After tugging absentmindedly at his beard for a few minutes, and playing with his worry beads for a few more, Mustafa stood and returned to his quarters. Once there, he closed the door behind him, went to a small casket and removed from it the device given him by High Admiral Robinson for direct communication.
"Robinson here, Mustafa. I see the problem."
"Seeing does me little good," Mustafa snarled. "What is it? What can you do about it?"

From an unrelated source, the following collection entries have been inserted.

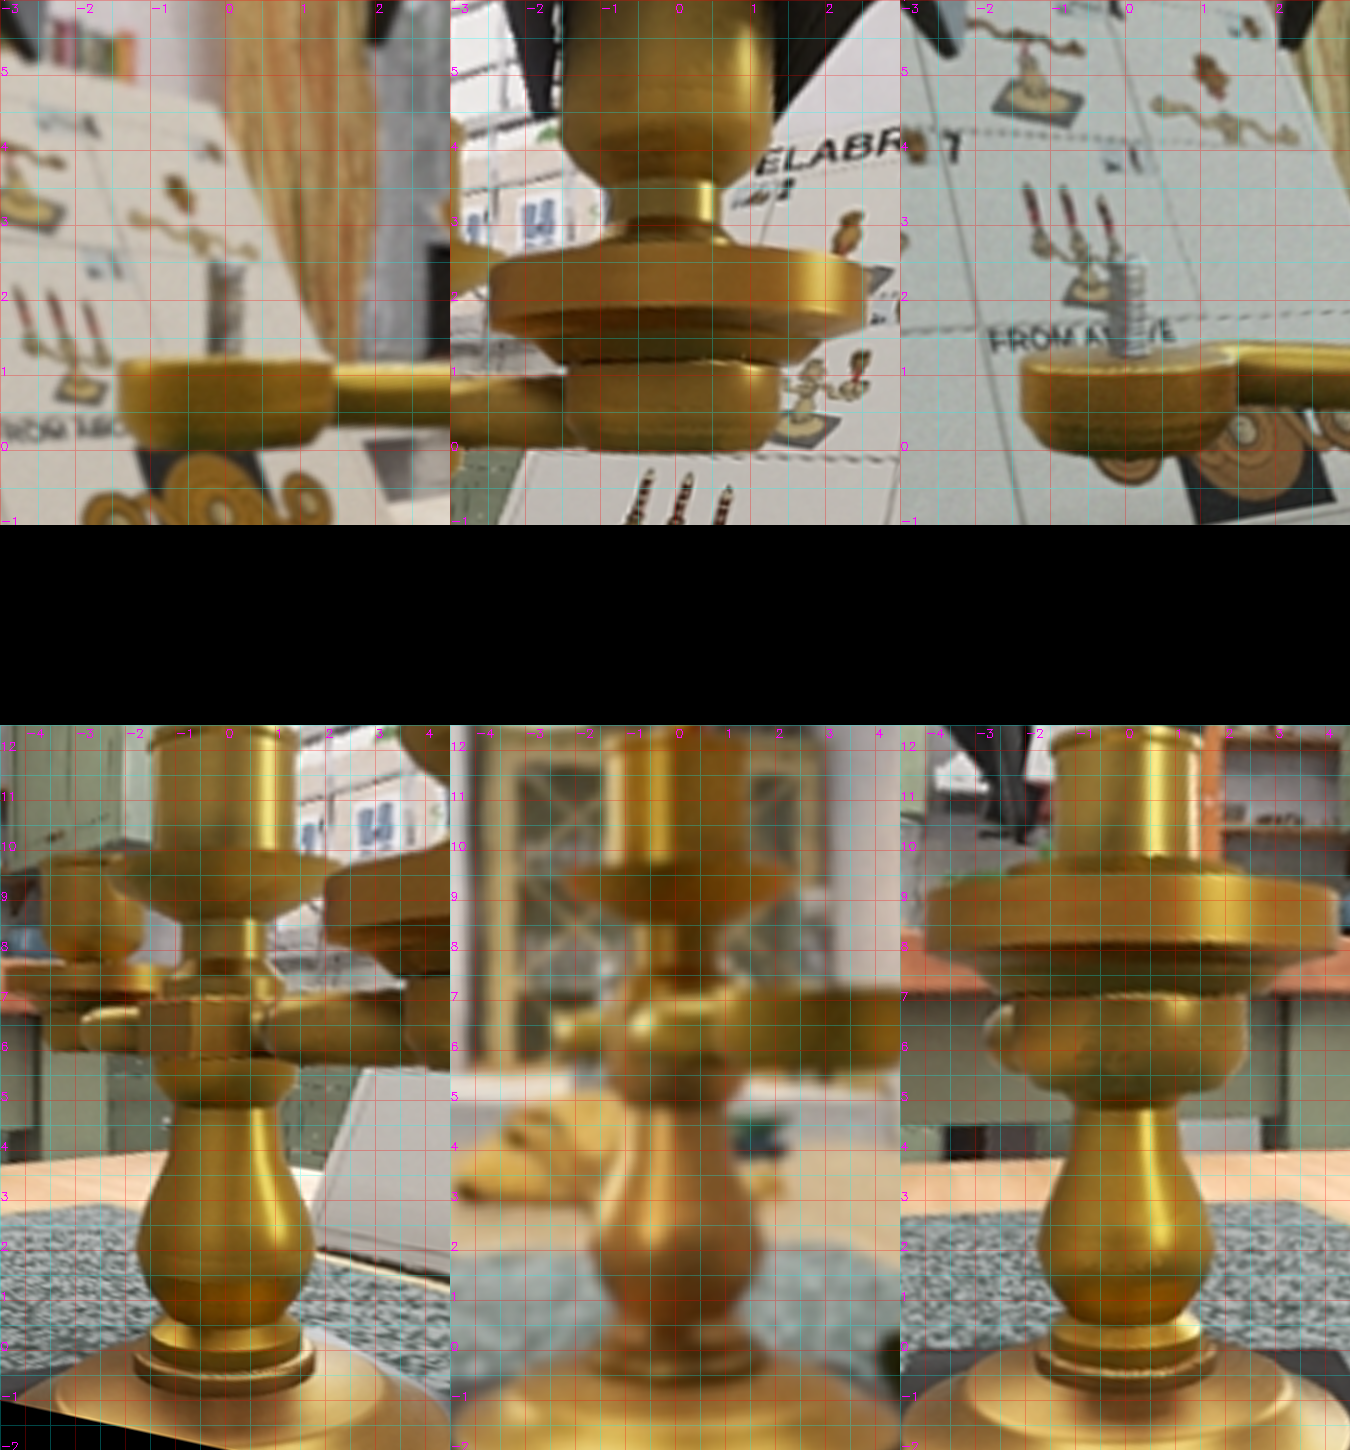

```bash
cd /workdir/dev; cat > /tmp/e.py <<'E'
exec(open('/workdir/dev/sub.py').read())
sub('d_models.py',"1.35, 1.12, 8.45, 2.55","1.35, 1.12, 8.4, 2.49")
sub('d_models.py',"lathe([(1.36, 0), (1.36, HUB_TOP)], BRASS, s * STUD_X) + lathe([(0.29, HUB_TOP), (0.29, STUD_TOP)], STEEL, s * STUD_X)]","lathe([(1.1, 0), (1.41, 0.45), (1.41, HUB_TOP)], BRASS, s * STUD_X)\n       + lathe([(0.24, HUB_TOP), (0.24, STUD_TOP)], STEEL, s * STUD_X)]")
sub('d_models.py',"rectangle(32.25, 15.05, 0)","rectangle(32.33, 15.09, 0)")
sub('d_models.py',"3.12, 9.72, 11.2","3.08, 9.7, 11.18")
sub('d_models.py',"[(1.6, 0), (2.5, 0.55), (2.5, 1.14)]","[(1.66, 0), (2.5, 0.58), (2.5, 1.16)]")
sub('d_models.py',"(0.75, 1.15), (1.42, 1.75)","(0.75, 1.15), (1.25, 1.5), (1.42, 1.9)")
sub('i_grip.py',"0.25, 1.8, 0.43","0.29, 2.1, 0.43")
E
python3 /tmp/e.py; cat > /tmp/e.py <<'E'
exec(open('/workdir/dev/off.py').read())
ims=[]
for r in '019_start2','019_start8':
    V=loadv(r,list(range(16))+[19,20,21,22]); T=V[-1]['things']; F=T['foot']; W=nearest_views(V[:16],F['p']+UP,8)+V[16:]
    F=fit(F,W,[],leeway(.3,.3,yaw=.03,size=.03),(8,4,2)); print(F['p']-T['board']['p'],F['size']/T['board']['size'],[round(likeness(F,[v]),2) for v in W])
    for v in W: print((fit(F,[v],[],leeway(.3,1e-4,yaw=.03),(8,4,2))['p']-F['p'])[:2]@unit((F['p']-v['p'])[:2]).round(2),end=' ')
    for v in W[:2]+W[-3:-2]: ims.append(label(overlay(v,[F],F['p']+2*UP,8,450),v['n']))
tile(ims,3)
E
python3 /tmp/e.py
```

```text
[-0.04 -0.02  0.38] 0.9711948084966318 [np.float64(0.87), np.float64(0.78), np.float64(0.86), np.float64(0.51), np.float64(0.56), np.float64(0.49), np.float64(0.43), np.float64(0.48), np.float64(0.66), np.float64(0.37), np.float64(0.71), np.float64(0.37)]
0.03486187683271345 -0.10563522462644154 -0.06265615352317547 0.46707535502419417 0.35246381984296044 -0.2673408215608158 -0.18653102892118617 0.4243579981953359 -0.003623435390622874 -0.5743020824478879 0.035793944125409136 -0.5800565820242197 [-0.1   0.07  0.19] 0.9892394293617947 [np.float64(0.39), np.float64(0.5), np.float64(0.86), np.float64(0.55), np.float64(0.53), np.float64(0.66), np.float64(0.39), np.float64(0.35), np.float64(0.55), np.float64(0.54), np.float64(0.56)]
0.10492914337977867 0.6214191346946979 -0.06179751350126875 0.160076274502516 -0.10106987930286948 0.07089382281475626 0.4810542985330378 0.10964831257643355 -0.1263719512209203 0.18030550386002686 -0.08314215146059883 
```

"They're using EMP—electro-magnetic pulse—bombs, frying the internal workings of your phones and radios," the High Admiral answered. "I can't do anything about it. We have none aboard the fleet and the only things I do have that can generate electro-magnetic pulse are nuclear weapons. As we've discussed, I can't use those. Given time and warning, which I didn't have"—time to have a little chat with Intelligence, I think—"we could have hardened your radios and phones against them. Even now I can send you some simple methods to protect what you have in the north of the country. But the southern part? No, too late. We could manufacture some EMP bombs ourselves and slip them to you, but not in time to do you any good. I can advise you of enemy movements from up here but . . . "
"But I have no way to get the information to my fighters on the ground," Mustafa finished. "They'll have to escape on their own."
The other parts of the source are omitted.